For ICME, I suspect one of the reviewer to be a weak graduate student: he gave us a strong reject based on his claim that one of the four proofs of the paper was wrong on a specific equation. Unfortunately his mathematical statement was false. This bad review was the perfect case where a rebuttal can help to fix a clear misunderstanding and a wrong analysis. We spent a significant part of our rebuttal trying to politely fix the mathematical error of this reviewer. Hélas, we received our negative notification. The reviewers did not change any word of their review. And the meta-reviewer gave us this unforgivable remark: "The authors thinks that the reviewer 2 misunderstand the work in this paper. From the comment, the reviewer should be an expert in this field". This meta-reviewer does not understand rebuttal, does he?

For Sigcomm, one of the reviewers claimed that our 14-pages long proposal can be done by tweaking another existing system. More precisely, the reviewer "believes that with simple changes to your problem, one can use the [other] system to tackle it, probably by just changing the utility function." We knew well this said other system… and we double-checked again. No, there is no way, both papers share some words, but they are like apples and oranges. However, this was the main strong drawback raised by this reviewer, so we were full of hope that we could make our case by carefully explaining the differences with this previous work. Hélas, triple hélas, one month later, the reviews arrived, unchanged.

In both cases, rebuttals came back without any changes, even when we highlighted some major wrong analysis.
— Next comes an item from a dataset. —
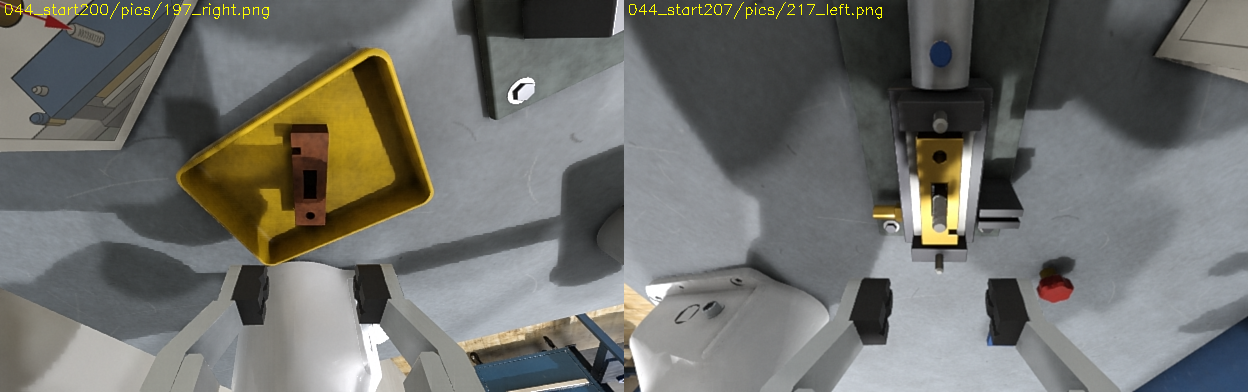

Proposal: I don't believe much in rebuttal, but at least this proposal deserves a better implementation. In particular, reviewers must address the remarks that authors made about their reviews.


The anonymous reviewer
We submitted a reasonable paper to a special issue of IEEE Transactions on Multimedia. One reviewer was vaguely positive, one reviewer was vaguely negative, and then came the third reviewer… This guy did not find any positive comment to do. It looks like none of these 14 pages was worth anything. Moreover, all his negative comments were excessively aggressive and mostly based on wrong self-proclaimed facts. The review was just a piece of harsh and assertive remarks. This paper was not a Nobel Prize, for sure, but it was a honest, valid paper, with a motivation based on a series of observations from well-established measurement systems, some theoretical developments, and a non-trivial simulation. Maybe not worth a publication in this journal, but why so much hate?

One well-known issue of peer reviewing in computer science is the excessive harshness of reviewers, often young scientists, comfortably protected by the anonymity. In the excellent "Guide for Peer Reviewing", it is said that, as far as possible, the first paragraph of a review should summarize the goals, approaches and conclusions of the paper (including positive assessments) while the second paragraph should provide a conceptual overview of the contribution.
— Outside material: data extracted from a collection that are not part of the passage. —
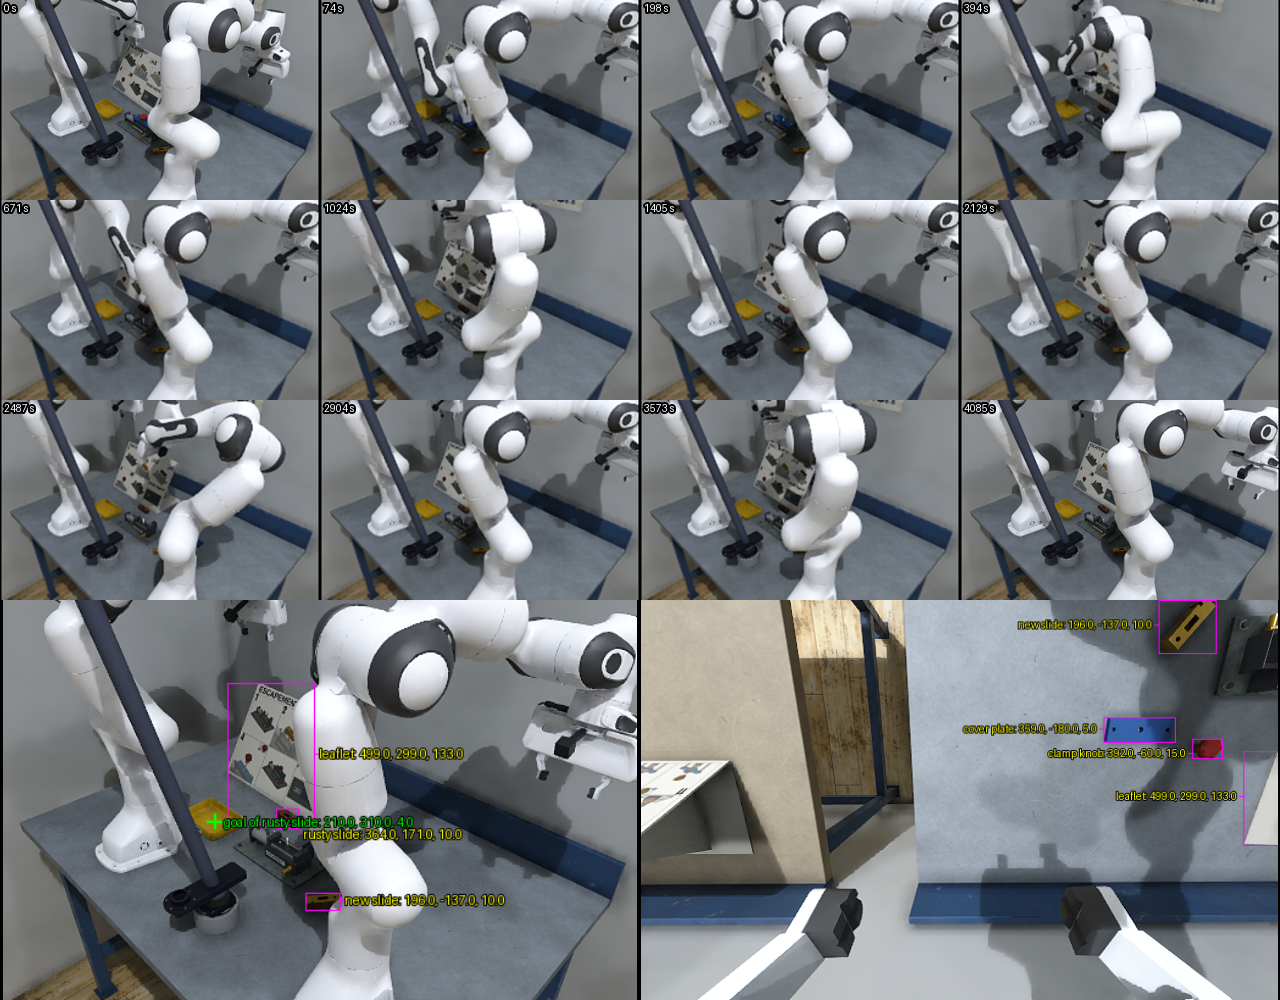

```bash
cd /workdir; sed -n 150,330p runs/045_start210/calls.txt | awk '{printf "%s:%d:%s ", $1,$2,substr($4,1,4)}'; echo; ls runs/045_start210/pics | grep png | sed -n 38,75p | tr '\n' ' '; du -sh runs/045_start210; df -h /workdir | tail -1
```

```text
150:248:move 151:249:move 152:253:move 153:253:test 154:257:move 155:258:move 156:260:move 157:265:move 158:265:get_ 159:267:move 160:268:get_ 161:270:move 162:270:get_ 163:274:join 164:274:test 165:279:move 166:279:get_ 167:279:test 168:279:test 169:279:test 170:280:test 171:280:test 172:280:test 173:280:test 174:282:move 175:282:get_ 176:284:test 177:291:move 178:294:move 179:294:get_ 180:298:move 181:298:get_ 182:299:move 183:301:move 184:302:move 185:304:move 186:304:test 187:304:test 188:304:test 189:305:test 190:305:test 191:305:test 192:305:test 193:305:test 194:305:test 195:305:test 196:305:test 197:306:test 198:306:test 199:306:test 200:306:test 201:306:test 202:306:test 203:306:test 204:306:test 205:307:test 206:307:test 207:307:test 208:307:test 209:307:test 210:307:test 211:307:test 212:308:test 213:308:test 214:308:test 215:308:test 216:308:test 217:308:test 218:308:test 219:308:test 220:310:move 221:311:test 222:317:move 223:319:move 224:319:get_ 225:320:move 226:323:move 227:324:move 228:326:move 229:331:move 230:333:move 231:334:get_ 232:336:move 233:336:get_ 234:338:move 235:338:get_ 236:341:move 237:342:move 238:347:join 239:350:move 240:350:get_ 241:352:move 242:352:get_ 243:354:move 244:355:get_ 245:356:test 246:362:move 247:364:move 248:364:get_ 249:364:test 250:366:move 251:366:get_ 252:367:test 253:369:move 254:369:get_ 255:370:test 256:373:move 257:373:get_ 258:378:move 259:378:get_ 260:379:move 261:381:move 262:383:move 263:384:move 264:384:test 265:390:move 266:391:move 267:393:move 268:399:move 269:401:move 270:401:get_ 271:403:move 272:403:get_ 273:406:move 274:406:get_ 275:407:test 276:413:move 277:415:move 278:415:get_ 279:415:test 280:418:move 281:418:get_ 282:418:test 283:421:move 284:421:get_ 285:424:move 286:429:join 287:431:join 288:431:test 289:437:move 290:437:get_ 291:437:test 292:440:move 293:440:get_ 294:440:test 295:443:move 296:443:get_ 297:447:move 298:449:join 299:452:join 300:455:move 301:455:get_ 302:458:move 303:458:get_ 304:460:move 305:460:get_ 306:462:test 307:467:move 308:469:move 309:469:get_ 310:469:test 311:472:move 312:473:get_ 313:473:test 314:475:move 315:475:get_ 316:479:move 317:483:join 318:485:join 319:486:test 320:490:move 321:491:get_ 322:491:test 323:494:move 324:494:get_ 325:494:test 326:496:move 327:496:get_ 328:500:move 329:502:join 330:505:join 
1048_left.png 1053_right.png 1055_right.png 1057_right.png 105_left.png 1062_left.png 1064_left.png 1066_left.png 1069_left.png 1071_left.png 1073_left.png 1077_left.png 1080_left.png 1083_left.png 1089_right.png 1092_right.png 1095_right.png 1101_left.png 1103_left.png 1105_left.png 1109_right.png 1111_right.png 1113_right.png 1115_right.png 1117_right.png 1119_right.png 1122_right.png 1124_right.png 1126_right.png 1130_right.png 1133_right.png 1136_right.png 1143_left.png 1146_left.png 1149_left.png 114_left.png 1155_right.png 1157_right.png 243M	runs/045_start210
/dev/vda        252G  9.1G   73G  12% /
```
Proposal: Some reviewers would be less assertive, and less aggressive if there were any probability that their identity would be revealed. Why not having a "out of the k reviews you do for a conference, one of them will be randomly chosen to be de-anonymized." Or a "one out of ten reviews are de-anonymized".

The no-room-for-cold-topics program chair
We sent a P2P paper to Globecom, although it is well-known that P2P is now a very cold topic. We received two clearly positive reviews, and one review slightly more negative in the grades, but with comments like "The addressed problem is relevant, the paper is well-written and technically solid". Globecom has a 37% acceptance ratio, but despite these grades, our paper has been rejected. My first reject at Globecom.
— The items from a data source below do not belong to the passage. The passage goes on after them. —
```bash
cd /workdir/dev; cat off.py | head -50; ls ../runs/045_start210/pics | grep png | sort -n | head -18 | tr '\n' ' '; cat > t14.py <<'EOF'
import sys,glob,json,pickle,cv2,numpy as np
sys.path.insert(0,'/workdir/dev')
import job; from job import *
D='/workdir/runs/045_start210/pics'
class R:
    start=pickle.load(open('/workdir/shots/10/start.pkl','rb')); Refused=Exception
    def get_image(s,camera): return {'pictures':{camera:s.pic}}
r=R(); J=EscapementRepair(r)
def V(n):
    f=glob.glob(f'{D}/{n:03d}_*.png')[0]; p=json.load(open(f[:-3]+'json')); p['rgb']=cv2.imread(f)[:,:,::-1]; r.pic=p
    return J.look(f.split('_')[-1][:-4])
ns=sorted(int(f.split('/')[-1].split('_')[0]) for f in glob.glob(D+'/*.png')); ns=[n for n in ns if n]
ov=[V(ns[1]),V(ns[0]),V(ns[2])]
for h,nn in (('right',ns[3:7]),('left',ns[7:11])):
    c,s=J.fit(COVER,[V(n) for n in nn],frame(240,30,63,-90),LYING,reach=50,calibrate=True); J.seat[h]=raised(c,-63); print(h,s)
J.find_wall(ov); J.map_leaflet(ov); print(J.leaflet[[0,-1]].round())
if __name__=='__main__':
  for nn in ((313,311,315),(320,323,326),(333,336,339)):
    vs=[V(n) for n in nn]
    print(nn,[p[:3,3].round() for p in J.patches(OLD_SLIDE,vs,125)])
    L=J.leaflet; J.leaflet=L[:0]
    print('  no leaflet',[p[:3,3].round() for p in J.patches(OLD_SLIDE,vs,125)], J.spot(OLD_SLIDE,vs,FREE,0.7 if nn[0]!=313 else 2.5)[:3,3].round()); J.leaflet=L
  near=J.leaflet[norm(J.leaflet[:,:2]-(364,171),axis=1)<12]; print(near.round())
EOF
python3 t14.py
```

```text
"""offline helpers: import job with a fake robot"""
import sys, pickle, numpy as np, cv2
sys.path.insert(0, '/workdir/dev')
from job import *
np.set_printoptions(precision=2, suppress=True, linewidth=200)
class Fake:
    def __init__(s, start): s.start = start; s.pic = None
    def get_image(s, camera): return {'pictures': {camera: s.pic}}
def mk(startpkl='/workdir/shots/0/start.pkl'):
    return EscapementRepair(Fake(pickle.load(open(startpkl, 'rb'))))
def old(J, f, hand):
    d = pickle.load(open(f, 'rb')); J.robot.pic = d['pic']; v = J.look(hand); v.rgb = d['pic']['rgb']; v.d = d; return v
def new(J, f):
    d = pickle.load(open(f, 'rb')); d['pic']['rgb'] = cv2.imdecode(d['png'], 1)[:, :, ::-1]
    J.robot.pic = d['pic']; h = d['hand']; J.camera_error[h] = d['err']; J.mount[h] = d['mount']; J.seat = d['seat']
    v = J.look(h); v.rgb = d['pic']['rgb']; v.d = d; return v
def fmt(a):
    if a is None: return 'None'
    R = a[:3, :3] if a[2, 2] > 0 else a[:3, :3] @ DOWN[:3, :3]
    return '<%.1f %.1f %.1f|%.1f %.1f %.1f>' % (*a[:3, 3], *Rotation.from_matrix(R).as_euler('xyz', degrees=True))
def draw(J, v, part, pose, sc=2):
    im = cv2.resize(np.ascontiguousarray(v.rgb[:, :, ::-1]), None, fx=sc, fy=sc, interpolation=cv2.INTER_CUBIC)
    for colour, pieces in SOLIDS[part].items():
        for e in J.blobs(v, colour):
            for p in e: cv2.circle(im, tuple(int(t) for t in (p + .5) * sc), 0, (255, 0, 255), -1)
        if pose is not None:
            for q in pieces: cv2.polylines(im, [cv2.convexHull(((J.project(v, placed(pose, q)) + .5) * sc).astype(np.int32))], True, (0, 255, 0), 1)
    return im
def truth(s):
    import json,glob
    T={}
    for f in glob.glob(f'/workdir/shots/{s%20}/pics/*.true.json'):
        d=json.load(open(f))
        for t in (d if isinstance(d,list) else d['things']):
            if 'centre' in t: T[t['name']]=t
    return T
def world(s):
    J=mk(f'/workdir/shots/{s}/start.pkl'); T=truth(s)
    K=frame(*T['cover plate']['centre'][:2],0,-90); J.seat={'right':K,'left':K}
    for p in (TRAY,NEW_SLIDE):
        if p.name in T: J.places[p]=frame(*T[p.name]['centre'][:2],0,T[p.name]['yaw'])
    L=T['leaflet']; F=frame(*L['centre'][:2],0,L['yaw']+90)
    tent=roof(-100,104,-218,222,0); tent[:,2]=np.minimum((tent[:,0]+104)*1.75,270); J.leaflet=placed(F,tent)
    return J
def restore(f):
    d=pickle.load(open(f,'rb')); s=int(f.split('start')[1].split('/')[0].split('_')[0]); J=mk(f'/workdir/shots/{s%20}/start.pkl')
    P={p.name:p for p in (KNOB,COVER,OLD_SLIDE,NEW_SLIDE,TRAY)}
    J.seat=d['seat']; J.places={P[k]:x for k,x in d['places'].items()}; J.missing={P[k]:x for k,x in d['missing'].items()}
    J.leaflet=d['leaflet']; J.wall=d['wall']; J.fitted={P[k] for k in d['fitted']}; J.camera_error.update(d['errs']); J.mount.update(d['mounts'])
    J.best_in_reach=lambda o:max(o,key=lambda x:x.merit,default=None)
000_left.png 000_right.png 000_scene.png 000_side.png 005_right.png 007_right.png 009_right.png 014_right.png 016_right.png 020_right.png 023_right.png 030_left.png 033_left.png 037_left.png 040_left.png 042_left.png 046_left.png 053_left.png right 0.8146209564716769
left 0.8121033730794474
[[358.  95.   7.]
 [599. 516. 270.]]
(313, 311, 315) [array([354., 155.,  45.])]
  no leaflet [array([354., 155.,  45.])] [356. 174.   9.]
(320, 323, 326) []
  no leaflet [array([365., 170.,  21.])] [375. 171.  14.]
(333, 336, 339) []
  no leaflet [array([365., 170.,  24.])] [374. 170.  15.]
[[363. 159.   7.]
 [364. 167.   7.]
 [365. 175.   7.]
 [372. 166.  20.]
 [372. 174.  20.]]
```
I asked some additional explanations to the TPC chair, and he kindly answered that "in the confidential comments, there was a voiced concern about novelty". In other words, it seems that anonymity is not enough for reviewers, they still require an even more anonymous place to assess the judgements they are the less proud of. According to the guide of peer reviewing, the "confidential comments" are just a bad habit, which affects the overall transparency of the reviewing process. On my side, I never use it, and I don't find any convincing point for using it.

Proposal: ban the confidential comments.